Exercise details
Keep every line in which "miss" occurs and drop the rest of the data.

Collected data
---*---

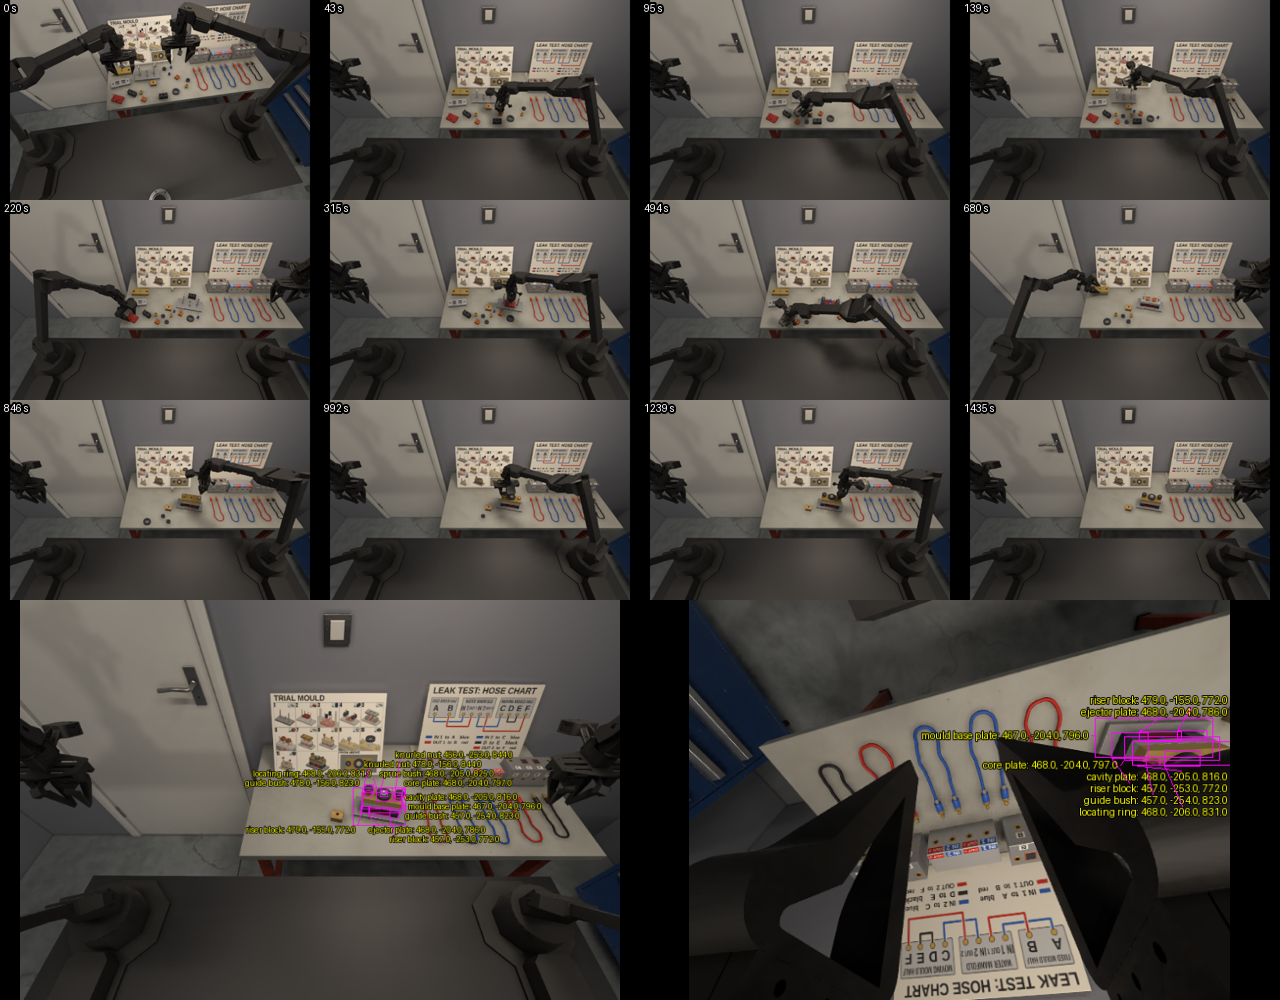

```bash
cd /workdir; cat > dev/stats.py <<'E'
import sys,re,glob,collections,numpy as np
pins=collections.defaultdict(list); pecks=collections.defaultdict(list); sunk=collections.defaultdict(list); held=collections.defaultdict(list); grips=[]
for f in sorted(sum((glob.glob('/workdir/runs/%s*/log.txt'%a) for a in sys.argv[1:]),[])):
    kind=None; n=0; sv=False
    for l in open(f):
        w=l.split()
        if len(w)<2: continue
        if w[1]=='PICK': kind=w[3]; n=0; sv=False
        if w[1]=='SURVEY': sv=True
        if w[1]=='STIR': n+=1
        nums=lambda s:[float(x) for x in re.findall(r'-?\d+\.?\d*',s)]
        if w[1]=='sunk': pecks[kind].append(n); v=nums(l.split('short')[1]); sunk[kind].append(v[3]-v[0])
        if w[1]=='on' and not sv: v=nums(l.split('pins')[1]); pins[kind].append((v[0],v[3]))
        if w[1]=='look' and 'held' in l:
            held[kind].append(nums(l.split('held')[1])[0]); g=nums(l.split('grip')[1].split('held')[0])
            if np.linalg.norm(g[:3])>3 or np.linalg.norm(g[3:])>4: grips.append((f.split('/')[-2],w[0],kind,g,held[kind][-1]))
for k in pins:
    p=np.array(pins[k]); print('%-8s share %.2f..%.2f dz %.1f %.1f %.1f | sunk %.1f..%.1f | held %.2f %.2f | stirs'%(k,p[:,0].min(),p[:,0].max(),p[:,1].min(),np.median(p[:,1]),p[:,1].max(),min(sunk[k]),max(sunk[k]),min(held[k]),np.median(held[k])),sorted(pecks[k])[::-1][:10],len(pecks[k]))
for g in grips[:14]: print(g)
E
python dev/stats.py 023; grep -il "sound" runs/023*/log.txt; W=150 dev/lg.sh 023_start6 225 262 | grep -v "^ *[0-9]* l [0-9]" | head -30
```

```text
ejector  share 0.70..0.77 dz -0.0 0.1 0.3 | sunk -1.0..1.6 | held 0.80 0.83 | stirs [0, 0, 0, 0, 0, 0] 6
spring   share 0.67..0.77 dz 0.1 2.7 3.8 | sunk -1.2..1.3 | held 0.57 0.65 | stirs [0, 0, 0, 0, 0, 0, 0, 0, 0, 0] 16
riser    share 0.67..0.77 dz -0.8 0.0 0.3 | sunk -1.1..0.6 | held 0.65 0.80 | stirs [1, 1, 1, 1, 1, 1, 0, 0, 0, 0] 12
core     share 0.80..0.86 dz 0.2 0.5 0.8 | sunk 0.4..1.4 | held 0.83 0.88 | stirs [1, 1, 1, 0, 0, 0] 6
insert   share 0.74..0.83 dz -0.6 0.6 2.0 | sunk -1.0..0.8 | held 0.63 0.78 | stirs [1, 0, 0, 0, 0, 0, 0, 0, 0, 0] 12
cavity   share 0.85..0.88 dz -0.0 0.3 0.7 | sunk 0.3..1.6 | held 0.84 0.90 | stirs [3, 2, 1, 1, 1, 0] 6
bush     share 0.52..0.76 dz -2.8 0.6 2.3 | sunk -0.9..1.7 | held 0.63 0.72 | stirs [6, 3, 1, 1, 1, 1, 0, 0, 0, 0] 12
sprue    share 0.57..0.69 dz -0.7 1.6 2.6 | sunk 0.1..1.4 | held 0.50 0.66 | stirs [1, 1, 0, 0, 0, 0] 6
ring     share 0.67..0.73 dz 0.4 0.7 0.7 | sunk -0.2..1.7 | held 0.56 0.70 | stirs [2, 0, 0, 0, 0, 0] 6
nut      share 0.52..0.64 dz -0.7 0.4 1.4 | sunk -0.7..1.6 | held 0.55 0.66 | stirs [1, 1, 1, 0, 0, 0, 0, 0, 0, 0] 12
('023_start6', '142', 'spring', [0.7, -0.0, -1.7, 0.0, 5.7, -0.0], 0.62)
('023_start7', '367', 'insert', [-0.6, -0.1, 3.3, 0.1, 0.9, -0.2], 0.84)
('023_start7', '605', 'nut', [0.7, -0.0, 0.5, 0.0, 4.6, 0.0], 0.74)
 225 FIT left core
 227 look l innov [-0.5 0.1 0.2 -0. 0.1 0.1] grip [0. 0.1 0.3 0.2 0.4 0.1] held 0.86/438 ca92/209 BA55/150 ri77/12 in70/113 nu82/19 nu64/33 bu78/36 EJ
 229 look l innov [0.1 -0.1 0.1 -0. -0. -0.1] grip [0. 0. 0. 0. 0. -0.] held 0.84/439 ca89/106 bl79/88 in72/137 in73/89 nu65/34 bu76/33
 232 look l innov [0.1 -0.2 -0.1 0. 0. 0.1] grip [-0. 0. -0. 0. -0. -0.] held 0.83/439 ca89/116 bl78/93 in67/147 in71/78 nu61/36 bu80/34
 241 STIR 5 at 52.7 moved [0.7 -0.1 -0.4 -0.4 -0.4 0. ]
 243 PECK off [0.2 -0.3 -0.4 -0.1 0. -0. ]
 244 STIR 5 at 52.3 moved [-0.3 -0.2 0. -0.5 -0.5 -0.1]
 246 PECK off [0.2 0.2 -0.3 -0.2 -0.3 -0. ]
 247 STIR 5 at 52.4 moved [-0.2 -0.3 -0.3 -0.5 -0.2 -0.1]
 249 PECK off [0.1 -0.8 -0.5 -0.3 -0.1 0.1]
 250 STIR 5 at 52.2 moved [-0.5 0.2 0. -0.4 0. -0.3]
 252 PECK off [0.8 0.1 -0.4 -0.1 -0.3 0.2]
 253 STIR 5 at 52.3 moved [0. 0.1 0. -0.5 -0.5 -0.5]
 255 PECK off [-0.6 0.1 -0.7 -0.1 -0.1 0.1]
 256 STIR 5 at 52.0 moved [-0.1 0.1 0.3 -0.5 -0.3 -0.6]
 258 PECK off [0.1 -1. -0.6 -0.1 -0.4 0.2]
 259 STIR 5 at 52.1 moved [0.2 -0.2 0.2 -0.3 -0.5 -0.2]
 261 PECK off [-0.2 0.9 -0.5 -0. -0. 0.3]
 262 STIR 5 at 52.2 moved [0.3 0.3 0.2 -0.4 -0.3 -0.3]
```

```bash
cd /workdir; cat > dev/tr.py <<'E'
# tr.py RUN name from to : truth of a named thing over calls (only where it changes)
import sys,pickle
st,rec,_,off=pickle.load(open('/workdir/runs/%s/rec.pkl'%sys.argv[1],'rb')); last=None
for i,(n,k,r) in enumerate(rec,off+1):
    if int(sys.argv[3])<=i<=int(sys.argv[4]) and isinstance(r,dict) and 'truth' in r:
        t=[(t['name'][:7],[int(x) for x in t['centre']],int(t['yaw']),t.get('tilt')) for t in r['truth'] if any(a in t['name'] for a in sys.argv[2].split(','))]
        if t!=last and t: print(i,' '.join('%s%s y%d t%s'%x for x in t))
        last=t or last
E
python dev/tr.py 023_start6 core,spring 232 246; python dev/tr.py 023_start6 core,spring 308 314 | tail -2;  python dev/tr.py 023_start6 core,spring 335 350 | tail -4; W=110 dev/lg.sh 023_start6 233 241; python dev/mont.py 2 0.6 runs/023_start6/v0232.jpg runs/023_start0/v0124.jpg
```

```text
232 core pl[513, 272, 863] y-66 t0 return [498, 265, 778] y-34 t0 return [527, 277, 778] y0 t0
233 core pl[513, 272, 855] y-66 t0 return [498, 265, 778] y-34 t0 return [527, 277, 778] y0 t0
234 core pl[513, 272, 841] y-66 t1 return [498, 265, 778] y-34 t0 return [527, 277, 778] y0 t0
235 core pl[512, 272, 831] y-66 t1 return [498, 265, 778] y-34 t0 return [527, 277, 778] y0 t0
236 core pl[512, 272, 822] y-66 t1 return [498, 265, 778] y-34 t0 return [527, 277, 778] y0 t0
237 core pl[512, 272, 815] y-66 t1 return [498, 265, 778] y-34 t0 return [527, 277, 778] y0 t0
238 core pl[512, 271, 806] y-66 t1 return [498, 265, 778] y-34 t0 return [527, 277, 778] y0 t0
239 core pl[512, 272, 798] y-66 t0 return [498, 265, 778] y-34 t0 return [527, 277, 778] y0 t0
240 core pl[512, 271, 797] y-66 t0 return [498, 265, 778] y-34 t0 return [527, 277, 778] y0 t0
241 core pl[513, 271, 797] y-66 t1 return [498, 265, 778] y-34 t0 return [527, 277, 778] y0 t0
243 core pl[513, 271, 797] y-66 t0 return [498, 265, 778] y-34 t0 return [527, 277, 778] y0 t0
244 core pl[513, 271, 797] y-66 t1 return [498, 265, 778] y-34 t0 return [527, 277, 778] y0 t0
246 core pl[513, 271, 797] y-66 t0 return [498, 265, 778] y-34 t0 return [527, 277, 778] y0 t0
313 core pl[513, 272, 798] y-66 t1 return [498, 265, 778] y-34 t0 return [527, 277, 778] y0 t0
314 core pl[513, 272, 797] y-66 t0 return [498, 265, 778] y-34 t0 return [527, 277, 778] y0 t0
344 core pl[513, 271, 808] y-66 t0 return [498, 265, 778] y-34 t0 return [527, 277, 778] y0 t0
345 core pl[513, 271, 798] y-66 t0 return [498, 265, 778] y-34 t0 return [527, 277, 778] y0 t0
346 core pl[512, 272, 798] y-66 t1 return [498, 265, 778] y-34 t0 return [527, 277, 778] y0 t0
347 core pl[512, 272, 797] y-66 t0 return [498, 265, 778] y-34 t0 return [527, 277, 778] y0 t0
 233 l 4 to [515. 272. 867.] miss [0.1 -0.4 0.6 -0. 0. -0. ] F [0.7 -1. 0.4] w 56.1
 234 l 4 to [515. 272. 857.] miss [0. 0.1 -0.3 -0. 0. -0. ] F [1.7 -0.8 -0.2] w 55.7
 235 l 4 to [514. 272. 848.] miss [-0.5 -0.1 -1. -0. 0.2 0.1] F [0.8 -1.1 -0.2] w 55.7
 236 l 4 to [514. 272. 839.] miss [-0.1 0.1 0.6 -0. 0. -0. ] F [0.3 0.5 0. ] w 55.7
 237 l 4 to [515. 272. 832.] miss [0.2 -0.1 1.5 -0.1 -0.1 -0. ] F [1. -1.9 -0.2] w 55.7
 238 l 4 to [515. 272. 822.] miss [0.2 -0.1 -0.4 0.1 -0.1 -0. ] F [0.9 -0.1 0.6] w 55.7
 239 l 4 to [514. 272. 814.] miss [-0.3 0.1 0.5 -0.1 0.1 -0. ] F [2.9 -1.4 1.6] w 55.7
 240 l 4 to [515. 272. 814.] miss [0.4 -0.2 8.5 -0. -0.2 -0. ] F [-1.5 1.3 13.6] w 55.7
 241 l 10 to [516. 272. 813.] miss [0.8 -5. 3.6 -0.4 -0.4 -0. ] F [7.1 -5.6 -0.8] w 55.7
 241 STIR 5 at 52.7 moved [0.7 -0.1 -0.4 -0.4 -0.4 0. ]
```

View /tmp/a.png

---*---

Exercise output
 233 l 4 to [515. 272. 867.] miss [0.1 -0.4 0.6 -0. 0. -0. ] F [0.7 -1. 0.4] w 56.1
 234 l 4 to [515. 272. 857.] miss [0. 0.1 -0.3 -0. 0. -0. ] F [1.7 -0.8 -0.2] w 55.7
 235 l 4 to [514. 272. 848.] miss [-0.5 -0.1 -1. -0. 0.2 0.1] F [0.8 -1.1 -0.2] w 55.7
 236 l 4 to [514. 272. 839.] miss [-0.1 0.1 0.6 -0. 0. -0. ] F [0.3 0.5 0. ] w 55.7
 237 l 4 to [515. 272. 832.] miss [0.2 -0.1 1.5 -0.1 -0.1 -0. ] F [1. -1.9 -0.2] w 55.7
 238 l 4 to [515. 272. 822.] miss [0.2 -0.1 -0.4 0.1 -0.1 -0. ] F [0.9 -0.1 0.6] w 55.7
 239 l 4 to [514. 272. 814.] miss [-0.3 0.1 0.5 -0.1 0.1 -0. ] F [2.9 -1.4 1.6] w 55.7
 240 l 4 to [515. 272. 814.] miss [0.4 -0.2 8.5 -0. -0.2 -0. ] F [-1.5 1.3 13.6] w 55.7
 241 l 10 to [516. 272. 813.] miss [0.8 -5. 3.6 -0.4 -0.4 -0. ] F [7.1 -5.6 -0.8] w 55.7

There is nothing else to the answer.